The institute is actively involved in a national database, called TMRG (Gynecological Rare Malignant Tumors), which compiles data on patients with rare ovarian cancers, collected as part of multidisciplinary consultation meetings to help pinpoint the diagnosis and assist patient management. Expert pathologists from the PATHGYN network at Institut Curie review cases from the TMRG database. Several members of the gynecology committee at Institut Curie actively participate in the monthly multidisciplinary meetings of the TMRG group.
Risk factors
There are various risk factors for ovarian cancer - age and nulliparity (absence of pregnancy) being the main ones. In 10 to 15% of cases, this cancer occurs due to genetic predispositions. Women with BRCA1 or BRCA2 gene alteration, or those affected by Lynch syndrome (alteration on the gene MSH1, MSH6, MLH1 or PMS2) have a higher risk of developing ovarian cancer, and are diagnosed at a younger age, around 50. Removal of the ovaries and tubes may in this situation be recommended in order to reduce the risk of cancer occurrence. Conversely, taking estrogen-progestin contraception or tubal ligation have a protective effect.
The Institute of Women’s Cancers
By placing women at the heart of research and innovation, the Institute of Women's Cancers is committed to lastingly reducing the incidence and mortality of these cancers, while fundamentally transforming the patient experience.

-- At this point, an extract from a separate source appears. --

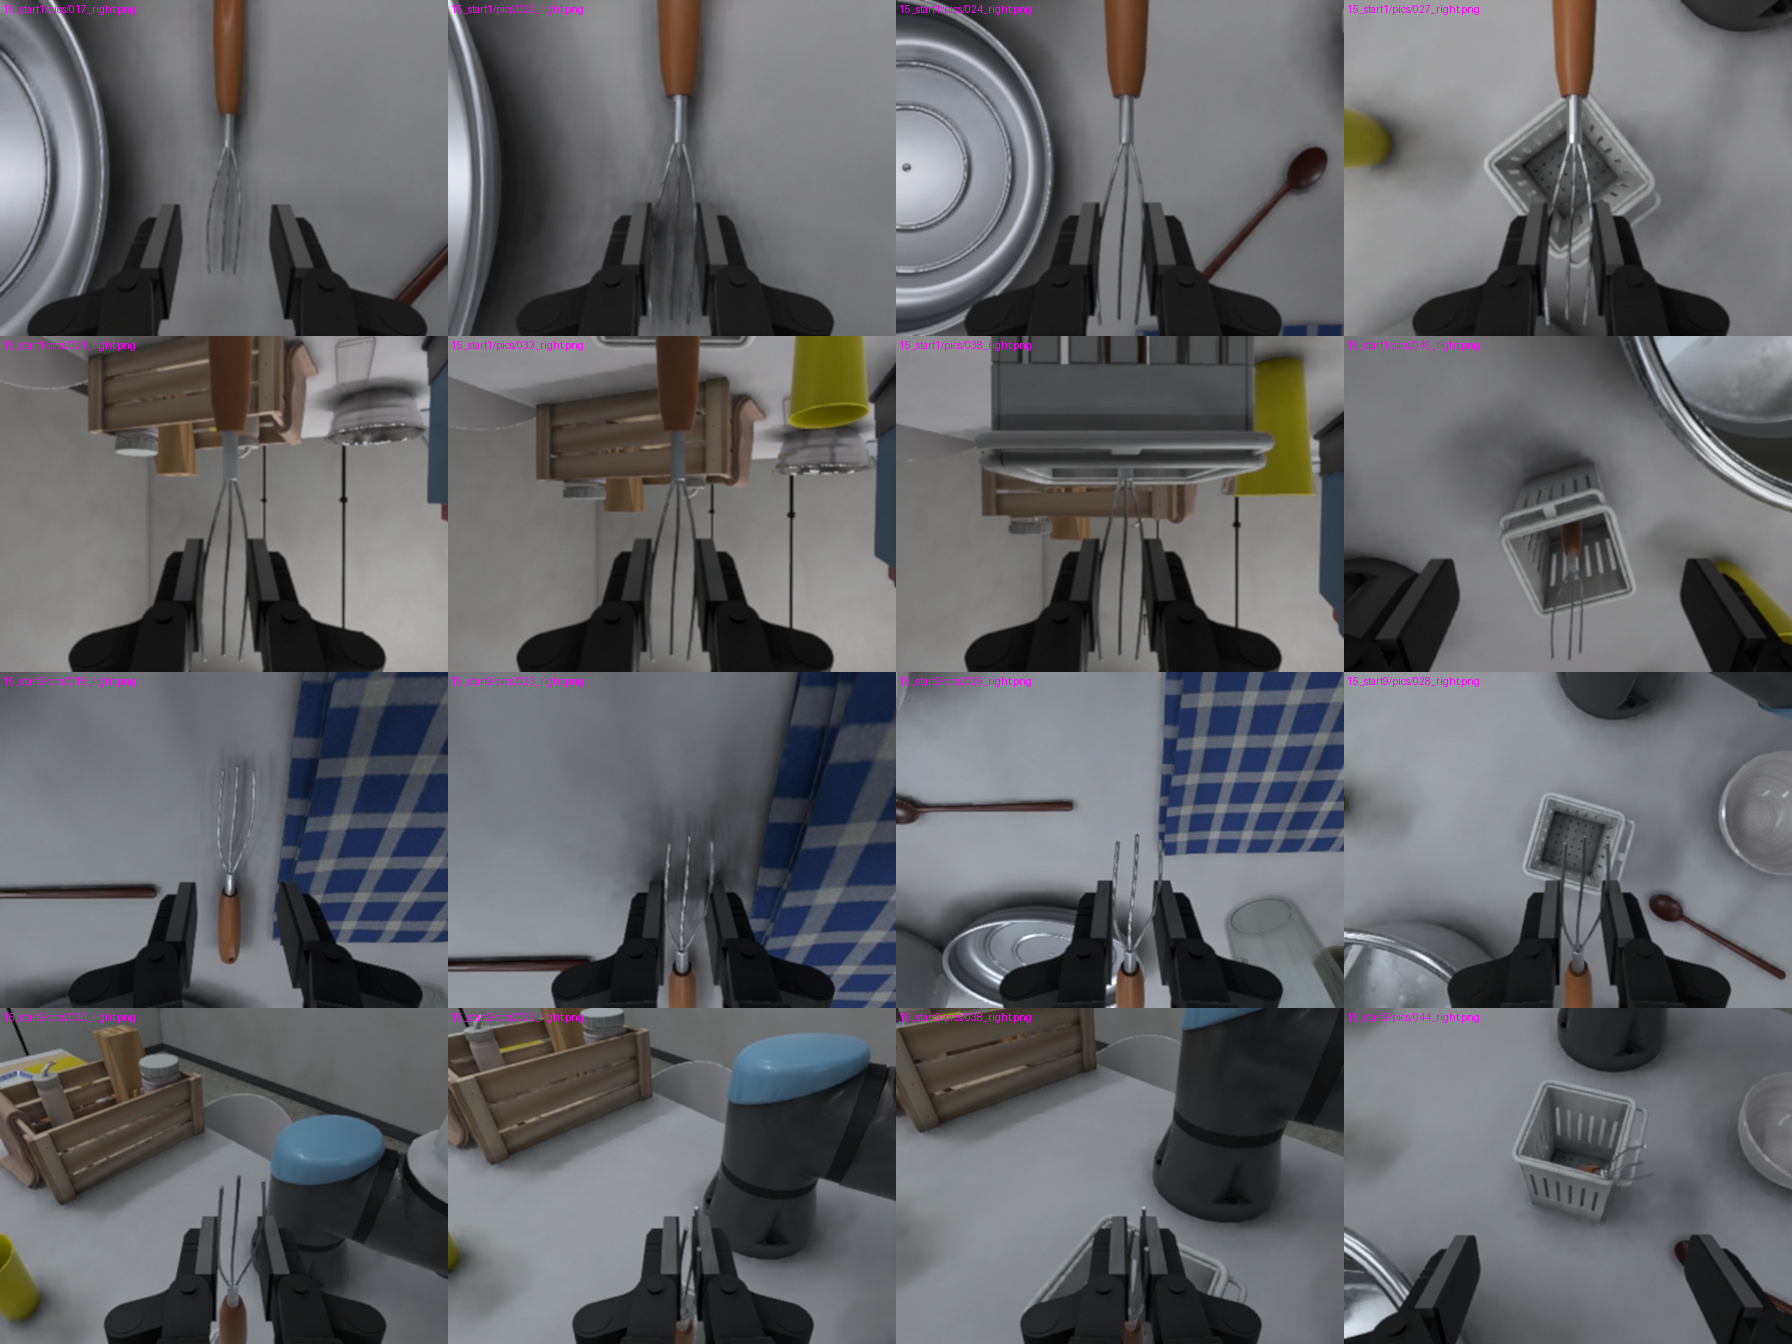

Co-founded by Institut Curie, PSL University, and Inserm, the Institute of Women's Cancers is a University Hospital Institute (IHU) and a recipient of the France 2030 excellence label.
The Institute was founded on a core conviction: that preventing, treating, and supporting patients with these cancers requires moving beyond a tumor-centered approach.
What sets it apart is a holistic, highly personalized model at the cutting edge of adaptive medicine — one that accounts for women's biological, clinical, psychological, and social trajectories throughout their disease and beyond.
Physicians, healthcare professionals, researchers, data scientists, and experts in humanities and social sciences — working hand in hand with patients themselves — are bringing their expertise together to address breast and gynecological cancers across the full continuum of care: prevention, diagnosis, treatment, follow-up, and long-term quality of life.